Lee Mia Nagao, Ph.D. is a senior science advisor on the Pharmaceutical Team of the Government & Regulatory Affairs Practice Group.  Lee advises domestic and international clients in the areas of evaluation and regulation of container closure and device components, pharmaceutical development and manufacturing, pre-clinical toxicology, auditing, current Good Manufacturing Practices (cGMPs), supply chain issues and drug master files and other regulatory submissions.  She also has experience with the development of methods and standards requirements for drug products and the scientific development and regulation of medical countermeasures (vaccines and therapeutics) for biosecurity applications.  Lee has broad scientific interests and expertise, and represents industry groups before the FDA, Health Canada, EMEA, MHRA, USP and other regulatory and scientific agencies and standards organizations in the United States, Canada and Europe. 

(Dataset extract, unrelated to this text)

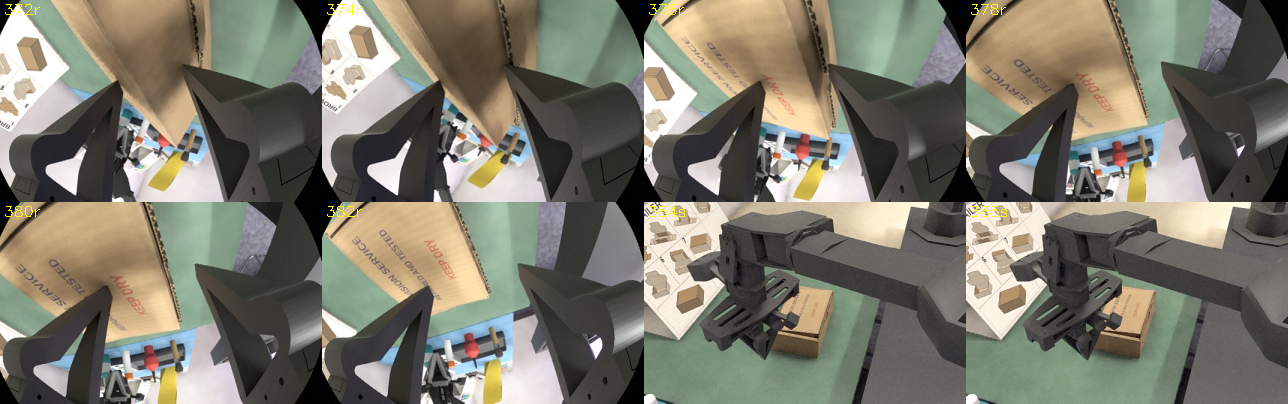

In General.  Lee received her undergraduate degree in chemistry and biochemistry from the University of California, San Diego, and her PhD focusing on physical organic chemistry in the solid state from Yale University.  Lee is a member of the American Chemical Society, the American Association for the Advancement of Science, the American Association of Pharmaceutical Scientists, the Parenteral Drug Association and the Product Quality Research Institute.